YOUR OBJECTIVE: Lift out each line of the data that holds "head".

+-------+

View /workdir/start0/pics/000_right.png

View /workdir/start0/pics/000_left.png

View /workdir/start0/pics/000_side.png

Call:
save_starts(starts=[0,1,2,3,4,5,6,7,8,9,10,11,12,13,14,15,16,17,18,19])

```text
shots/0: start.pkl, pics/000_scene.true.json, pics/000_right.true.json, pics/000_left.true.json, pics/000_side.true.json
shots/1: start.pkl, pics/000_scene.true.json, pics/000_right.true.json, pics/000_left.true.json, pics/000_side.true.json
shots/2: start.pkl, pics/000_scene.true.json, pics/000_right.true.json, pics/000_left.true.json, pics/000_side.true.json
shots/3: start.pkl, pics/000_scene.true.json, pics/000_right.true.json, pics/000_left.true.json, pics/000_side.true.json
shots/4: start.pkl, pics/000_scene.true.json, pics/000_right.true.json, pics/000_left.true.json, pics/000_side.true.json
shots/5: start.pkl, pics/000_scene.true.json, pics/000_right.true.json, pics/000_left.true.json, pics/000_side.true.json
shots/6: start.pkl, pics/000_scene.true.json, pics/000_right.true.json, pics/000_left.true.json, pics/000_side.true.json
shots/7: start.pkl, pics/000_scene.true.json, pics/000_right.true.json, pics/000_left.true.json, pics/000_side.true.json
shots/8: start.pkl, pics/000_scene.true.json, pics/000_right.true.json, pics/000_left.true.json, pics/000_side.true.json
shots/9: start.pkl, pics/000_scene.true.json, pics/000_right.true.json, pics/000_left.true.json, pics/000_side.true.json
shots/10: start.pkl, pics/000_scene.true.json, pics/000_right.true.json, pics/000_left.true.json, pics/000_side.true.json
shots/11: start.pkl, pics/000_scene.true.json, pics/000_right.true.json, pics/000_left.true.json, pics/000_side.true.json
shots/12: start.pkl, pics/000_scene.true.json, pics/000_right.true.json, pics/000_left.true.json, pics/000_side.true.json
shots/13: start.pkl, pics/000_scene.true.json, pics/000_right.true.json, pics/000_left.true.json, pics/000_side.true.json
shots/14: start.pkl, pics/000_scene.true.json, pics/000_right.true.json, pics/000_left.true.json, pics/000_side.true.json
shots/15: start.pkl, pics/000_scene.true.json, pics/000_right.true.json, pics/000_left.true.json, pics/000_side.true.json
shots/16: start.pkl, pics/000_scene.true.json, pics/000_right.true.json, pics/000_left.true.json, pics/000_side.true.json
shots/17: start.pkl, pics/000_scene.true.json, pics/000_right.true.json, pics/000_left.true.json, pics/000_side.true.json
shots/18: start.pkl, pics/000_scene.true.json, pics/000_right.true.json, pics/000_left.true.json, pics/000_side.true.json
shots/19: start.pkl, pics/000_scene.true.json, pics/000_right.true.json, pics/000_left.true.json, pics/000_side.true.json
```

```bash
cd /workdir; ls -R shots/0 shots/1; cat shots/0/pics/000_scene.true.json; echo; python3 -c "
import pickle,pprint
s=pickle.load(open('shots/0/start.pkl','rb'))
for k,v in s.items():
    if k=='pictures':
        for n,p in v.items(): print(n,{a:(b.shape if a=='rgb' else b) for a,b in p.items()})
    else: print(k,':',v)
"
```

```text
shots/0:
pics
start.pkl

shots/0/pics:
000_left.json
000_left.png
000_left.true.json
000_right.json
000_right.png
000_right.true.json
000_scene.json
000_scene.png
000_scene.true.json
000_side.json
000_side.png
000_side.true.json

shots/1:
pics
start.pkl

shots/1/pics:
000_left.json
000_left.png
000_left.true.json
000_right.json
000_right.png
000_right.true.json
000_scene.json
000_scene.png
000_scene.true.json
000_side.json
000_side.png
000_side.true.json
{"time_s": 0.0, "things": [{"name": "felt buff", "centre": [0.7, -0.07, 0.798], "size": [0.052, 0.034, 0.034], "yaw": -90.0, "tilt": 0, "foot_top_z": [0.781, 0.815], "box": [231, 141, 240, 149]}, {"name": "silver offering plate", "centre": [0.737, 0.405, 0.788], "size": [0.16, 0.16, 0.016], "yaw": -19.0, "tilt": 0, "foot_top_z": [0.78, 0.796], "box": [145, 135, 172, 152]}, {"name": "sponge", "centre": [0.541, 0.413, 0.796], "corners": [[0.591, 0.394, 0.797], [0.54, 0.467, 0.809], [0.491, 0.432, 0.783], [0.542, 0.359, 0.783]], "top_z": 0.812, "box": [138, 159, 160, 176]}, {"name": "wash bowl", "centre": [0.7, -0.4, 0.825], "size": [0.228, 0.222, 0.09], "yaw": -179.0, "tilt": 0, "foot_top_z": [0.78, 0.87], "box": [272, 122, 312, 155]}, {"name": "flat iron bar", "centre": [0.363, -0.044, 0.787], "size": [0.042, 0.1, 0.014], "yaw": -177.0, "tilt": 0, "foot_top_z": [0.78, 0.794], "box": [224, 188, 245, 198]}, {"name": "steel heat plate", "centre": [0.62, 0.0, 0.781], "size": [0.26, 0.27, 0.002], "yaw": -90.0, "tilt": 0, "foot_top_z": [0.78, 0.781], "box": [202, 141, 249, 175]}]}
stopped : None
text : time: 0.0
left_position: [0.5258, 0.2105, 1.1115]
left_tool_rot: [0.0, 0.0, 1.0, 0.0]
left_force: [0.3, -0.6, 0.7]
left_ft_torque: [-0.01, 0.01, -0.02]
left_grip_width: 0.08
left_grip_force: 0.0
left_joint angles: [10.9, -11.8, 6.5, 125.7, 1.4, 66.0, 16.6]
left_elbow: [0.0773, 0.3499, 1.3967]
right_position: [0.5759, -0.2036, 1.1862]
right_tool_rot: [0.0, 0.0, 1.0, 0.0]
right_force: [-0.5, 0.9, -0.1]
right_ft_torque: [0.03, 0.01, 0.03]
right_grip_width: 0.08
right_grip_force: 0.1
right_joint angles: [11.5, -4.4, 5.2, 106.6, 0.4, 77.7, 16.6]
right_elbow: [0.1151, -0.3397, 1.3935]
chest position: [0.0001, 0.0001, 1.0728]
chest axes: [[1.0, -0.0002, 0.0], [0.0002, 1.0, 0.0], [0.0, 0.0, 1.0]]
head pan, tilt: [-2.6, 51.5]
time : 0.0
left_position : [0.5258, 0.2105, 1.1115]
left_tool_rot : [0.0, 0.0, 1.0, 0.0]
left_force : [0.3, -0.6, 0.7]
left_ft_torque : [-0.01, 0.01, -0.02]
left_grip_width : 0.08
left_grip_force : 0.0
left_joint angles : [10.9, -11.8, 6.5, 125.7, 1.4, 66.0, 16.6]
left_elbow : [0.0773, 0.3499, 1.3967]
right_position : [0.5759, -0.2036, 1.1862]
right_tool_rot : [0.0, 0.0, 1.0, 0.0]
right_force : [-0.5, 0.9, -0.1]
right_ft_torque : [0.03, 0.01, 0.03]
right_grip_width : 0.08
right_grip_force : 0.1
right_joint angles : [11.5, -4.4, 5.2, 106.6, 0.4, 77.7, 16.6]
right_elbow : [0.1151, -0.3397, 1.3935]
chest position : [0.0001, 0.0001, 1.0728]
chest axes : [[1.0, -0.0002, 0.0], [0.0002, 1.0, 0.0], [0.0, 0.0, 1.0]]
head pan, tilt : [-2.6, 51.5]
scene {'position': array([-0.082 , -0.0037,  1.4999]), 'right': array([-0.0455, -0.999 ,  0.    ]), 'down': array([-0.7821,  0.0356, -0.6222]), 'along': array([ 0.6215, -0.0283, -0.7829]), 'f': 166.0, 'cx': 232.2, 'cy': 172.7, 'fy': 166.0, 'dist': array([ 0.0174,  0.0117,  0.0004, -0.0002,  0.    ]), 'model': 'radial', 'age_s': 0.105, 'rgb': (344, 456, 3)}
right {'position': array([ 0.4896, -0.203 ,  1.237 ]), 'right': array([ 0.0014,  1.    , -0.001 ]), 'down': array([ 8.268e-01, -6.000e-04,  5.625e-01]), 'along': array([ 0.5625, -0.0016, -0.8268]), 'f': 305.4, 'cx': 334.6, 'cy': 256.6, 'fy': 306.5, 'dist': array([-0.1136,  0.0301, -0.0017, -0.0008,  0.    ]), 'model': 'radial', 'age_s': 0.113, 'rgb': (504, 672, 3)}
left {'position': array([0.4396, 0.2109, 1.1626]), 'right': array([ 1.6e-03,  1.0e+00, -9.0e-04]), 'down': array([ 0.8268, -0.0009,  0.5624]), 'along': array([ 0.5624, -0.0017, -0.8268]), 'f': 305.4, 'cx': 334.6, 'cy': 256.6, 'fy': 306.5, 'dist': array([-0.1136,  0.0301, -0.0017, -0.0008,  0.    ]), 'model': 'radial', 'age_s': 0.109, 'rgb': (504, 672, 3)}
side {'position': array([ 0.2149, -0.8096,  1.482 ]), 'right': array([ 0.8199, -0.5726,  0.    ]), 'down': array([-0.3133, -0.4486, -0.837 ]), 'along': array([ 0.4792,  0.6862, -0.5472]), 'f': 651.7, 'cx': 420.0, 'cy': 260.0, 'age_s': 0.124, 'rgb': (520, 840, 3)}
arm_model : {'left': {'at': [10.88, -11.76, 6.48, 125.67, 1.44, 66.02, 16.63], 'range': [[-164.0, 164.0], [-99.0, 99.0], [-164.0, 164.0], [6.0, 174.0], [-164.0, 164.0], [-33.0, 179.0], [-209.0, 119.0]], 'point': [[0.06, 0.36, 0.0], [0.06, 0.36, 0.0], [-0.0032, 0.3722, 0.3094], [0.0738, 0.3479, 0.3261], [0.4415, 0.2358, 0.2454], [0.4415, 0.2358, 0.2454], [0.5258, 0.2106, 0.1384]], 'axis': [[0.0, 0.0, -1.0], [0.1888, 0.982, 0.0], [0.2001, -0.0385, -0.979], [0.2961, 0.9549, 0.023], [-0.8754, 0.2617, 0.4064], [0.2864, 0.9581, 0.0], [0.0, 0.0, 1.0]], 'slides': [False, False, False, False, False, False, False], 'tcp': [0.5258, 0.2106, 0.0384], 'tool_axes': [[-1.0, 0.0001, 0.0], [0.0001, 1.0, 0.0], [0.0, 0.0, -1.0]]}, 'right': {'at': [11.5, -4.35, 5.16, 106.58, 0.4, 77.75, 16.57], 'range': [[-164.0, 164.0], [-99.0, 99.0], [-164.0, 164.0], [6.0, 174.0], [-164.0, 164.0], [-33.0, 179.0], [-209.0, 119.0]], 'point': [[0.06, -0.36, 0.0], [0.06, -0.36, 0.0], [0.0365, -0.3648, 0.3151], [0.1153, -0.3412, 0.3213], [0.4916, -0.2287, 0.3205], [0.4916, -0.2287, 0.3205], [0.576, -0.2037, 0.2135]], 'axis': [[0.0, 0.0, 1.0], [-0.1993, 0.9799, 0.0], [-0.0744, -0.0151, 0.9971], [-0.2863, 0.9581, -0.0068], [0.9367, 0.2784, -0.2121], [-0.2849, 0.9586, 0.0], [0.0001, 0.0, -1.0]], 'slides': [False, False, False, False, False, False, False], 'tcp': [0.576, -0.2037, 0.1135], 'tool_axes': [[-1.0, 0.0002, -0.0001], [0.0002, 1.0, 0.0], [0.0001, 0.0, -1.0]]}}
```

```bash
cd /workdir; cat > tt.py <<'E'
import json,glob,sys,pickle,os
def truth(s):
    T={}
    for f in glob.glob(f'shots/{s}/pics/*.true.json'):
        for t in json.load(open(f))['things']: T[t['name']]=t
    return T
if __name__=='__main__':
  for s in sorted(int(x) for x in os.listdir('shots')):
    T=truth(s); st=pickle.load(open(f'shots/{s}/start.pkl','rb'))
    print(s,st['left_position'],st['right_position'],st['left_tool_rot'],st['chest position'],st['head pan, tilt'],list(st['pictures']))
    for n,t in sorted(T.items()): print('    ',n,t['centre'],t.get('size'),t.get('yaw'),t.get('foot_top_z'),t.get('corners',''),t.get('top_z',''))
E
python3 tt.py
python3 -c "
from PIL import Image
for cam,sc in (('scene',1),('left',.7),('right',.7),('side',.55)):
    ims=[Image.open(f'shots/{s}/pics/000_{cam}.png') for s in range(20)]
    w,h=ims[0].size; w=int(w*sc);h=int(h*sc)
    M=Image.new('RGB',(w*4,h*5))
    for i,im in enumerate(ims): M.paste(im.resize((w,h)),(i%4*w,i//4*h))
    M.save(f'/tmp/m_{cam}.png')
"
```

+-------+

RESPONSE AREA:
head pan, tilt: [-2.6, 51.5]
head pan, tilt : [-2.6, 51.5]
    print(s,st['left_position'],st['right_position'],st['left_tool_rot'],st['chest position'],st['head pan, tilt'],list(st['pictures']))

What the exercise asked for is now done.